QUEENS, NY — Early home runs from Carson Benge and Marcus Semien, and a sixth-inning moonshot of a grand slam by Juan Soto carried the Mets to a 10-1 victory and a series sweep of the Miami Marlins on Sunday afternoon at Citi Field.
Soto remains scorching at the plate, with his third-career grand slam coming in a 6-1 game, and serving as the coup de grace of a sixth-inning two-out rally that began when Marlins reliever Josh White, making his MLB debut, set down the first two men he faced in an instant.
But walks to Semien and Benge, which sandwiched a Luis Torrens hit-by-pitch, jammed the bases, and then White walked Bo Bichette to put the Mets up five. Soto then obliterated a hanging slider 433 feet to the Shea Bridge in right-center field. The star slugger watched the majestic blast leave the yard, then emphatically flipped his bat toward his own dugout.
“In that situation, I know where the pressure,” Soto said. “I just tried to execute, get a good pitch. I know he was kind of wild, so I knew he was going to try to get in the zone early, so I was just ready to go.”
Over his last 17 games, Soto has nine home runs and 19 RBI.
After a dreadful 1-7 stretch, the Mets (26-33) have won four games in a row. With it, they move out of last place in the National League East past the Marlins, just the second time since April 29 that they are not occupying the bottom spot in the division.
“I feel like everybody knows what to do,” Soto said. “We have a plan, and we executed it throughout the whole series. The whole lineup came ready to attack with a plan, and we all did the same thing, and we attacked as a team.”
Benge, who entered Sunday’s game batting .323 with 14 RBI in his last 25 outings, took the third pitch of the afternoon from Marlins opener John King 418 feet to straightaway center to put the Mets on the board.

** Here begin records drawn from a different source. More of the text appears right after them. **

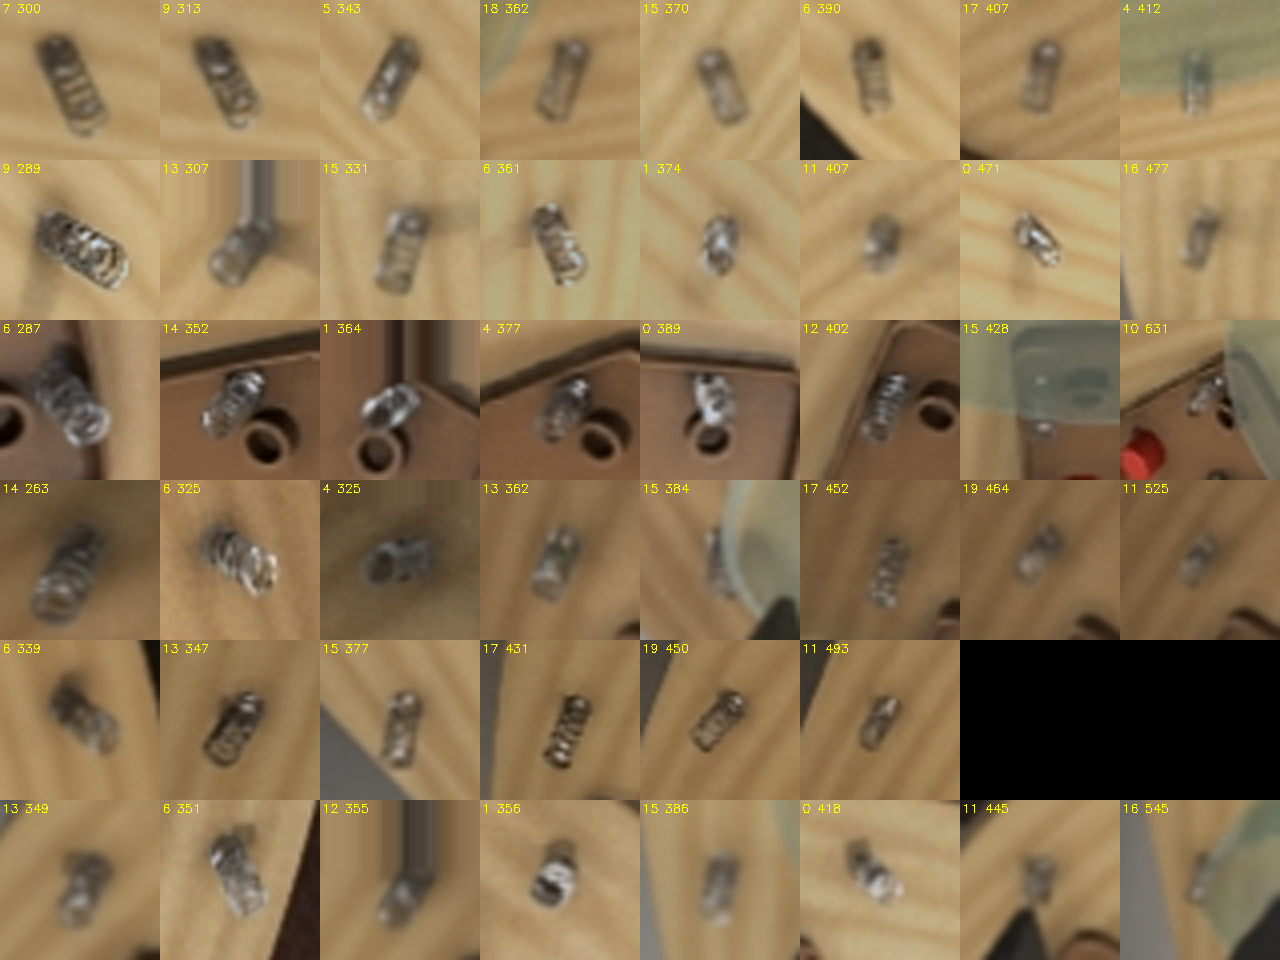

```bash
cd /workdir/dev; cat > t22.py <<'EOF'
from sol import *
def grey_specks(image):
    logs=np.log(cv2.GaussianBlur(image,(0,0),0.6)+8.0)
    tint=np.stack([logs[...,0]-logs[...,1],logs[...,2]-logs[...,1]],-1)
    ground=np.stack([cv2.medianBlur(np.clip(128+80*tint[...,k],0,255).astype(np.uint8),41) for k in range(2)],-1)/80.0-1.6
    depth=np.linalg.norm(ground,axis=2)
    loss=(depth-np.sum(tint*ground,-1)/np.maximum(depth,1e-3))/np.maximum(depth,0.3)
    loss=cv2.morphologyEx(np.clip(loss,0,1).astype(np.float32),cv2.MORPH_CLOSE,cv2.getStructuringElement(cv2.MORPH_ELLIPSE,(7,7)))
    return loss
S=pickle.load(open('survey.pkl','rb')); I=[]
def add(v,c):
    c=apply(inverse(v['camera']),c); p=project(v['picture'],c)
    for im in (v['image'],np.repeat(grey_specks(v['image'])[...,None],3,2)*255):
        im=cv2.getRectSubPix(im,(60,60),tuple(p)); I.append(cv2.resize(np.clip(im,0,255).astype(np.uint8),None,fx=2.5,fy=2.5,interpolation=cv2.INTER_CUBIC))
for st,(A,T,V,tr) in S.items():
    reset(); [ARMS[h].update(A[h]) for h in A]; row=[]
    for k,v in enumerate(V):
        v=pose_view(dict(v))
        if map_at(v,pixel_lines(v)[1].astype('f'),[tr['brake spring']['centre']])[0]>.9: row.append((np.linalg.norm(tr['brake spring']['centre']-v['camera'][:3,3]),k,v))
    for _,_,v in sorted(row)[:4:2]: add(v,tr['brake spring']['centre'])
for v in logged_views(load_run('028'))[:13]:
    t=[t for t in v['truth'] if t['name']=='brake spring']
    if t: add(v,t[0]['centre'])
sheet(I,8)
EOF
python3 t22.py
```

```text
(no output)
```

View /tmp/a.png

Semien made it a 3-0 game in the second when he jumped on an Anthony Bender first-pitch sinker and cracked it into the left-field seats for his fifth home run of the season. The veteran second baseman is having one of the best stretches of his first year with the Mets, going 7-for-20 (.350) with two home runs and four RBI during the six-game homestand.
“I’m just working hard every day in the cage,” Semien said. “You work hard to make sure you can go out in the game, see the ball well, hit the balls in the zone that you’re supposed to hit, and that’s always going to be the goal for me. There’s been lots of ups and downs, but the work never stops.”
Torrens made it 5-1 in the fourth inning with a two-out, two-RBI single to cap off the Mets’ first significant two-out rally, which began when AJ Ewing walked, Brett Baty singled, and Semien got a free pass. The catcher then sent a liner the other way into right field.
New York starter Nolan McLean rebounded from two dreadful starts, though there were still some significant warts within Sunday’s outing. The rookie right-hander walked a career-high five across five innings of work, where he allowed one run on two hits with a pair of strikeouts.
“Obviously, a few more walks that I’d like, some of those being where I was picking spots and trying to find a better matcup with a base open or something like that,” McLean said. “But there’s a few that got away from me. I’ve got to hone in.”
David Peterson saved the Mets’ bullpen ahead of their west-coast road trip to Seattle and San Diego, pitching the last four scoreless innings, allowing one hit and a walk with three strikeouts.
If you’re built up and you’re a long guy, that’s kind of your job to go as deep as you can when you get the ball,” Peterson, a demoted starter, said. “It’s nice after the last couple days to only use two guys today… Being able to get through that game with Nolan and I was a really good thing, and I think those guys will be fresh and ready to go.”